С дочерью никогда не были они особенно близки. Да и вообще – мать из нее как-то не получилась. Сначала писала она кандидатскую диссертацию, потом – докторскую. Потом была председателем методической комиссии. И как-то так получалось, что дочь была больше на продленке или с бабушкой, матерью бывшего мужа, особой не очень-то строгих правил, не требующей четкого распорядка дня, мытья рук, организованности, всего того, что требовала от нее мать.
Поэтому дочь свою не смогла она, не успела воспитать правильной и воспитанной, ответственной девочкой. Потому та и замуж выскочила так легкомысленно. Не подошла ответственно и серьезно к столь важному шагу. Пришла и заявила:
– Я его люблю… Куда он, туда и я…
И было ей, матери, непонятно: ну и люби на здоровье, зачем же сразу жениться? Подожди, пока он на новом месте устроится, еще неизвестно, куда его там направят, может, в глухомань какую?
Но на все ее правильные рассуждения дочь только плечом упрямо поводила и говорила:
– Тебе этого не понять…
И было что-то в этом «тебе» что-то отстраненное, высокомерное. Как будто дочь знала что-то такое, чего она, ее мать, не знала, – не дано было ей знать. А что такого она не могла знать?
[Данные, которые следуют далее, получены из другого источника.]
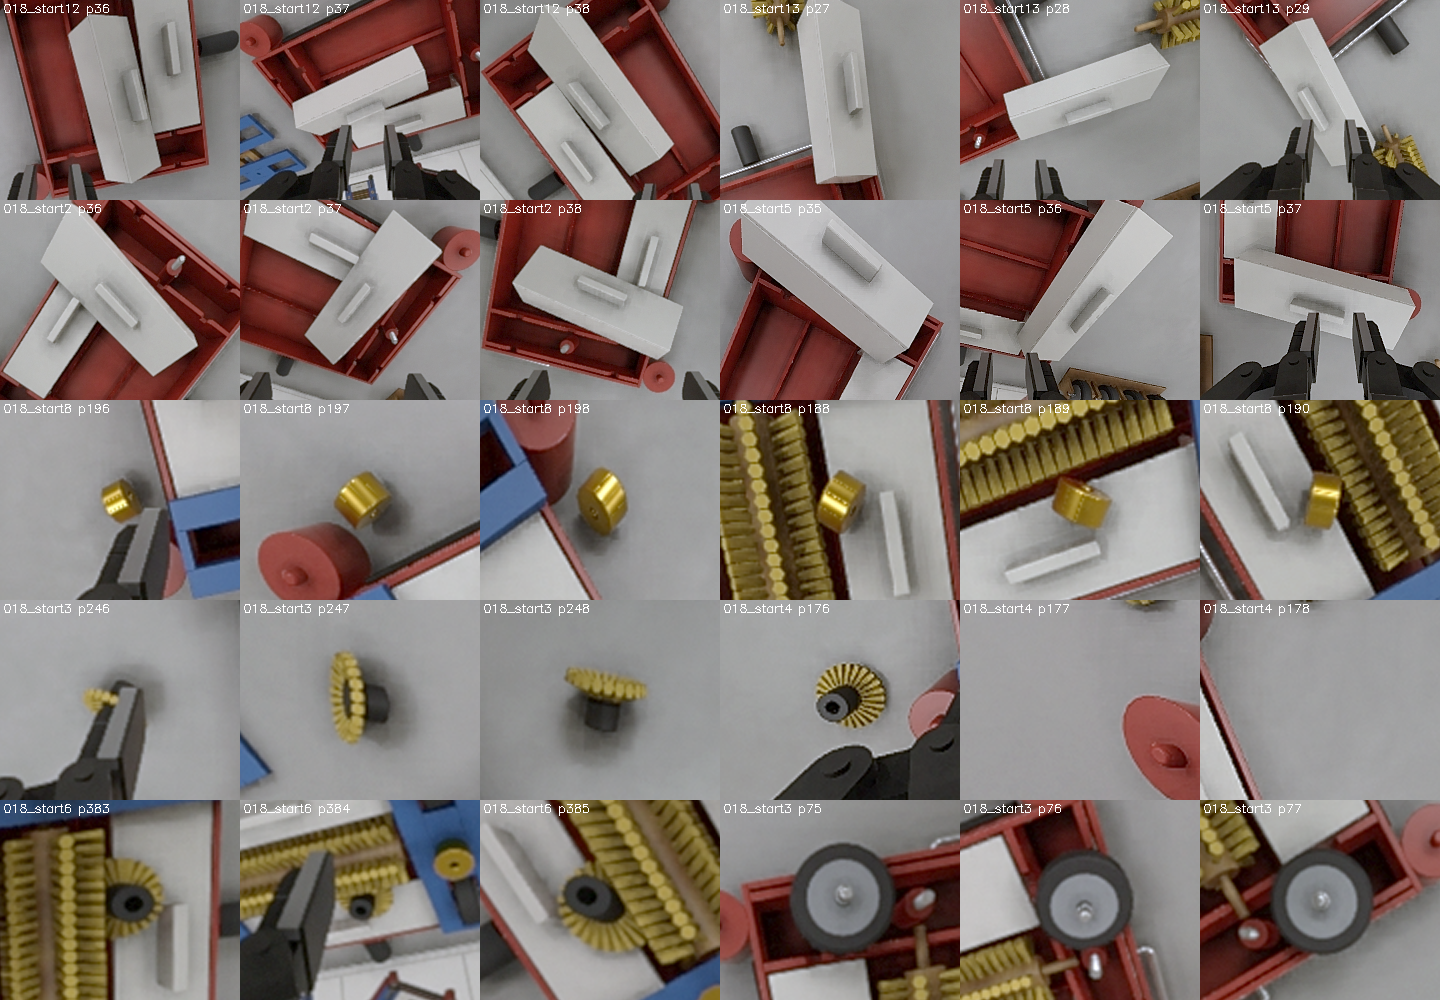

И она перестала уговаривать дочь. Решив, что на все воля Божья. Пусть все будет как будет. И они женились. Но даже свадьбу отмечать не захотели, нарушив все мыслимые правила приличия. И так неудобно было перед знакомыми и соседями, что дочь как-то не по-человечески вышла замуж. Ну да что теперь об этом говорить? Все уже произошло.
И жила дочь где-то там, вдали, своей жизнью. А она тут – своей. Привычной, расписанной, ясной и понятной.
Закончились все хлопоты, связанные с разменом квартиры, на котором настоял муж. Закончились хлопоты и заботы, связанные с переездом в новую чистенькую квартиру. И квартира эта, хоть и в отдаленном районе, в новостройке, и пока без телефона, – нравилась ей. И все теперь в ней стояло на своих местах, все было в порядке, как будто прожила она в ней всю жизнь.
Она просыпалась без всякого будильника в строго определенное время. И завтракала, красиво разложив на тарелке кусочки сыра и ветчины, подложив салфетку под чашку с кофе, с накрахмаленной салфеткой на коленях.
И собиралась на работу, одеваясь строго и прилично. И почти не красилась, слегка только, чуть заметно подкрашивала губы, потому что были они у нее какими-то бледными от природы. И ехала на работу двумя видами транспорта, в толчее стараясь никому не причинить неудобства, никого не толкнуть или задеть нечаянно. И на работе – читала лекции, ровным тоном разговаривала со студентами. Отсиживала положенное время на кафедре, находя для себя занятие, – что-то разложить по папкам, классифицировать, привести в порядок. И домой шла по привычному маршруту, заходя в магазин за творожком или куриным филе.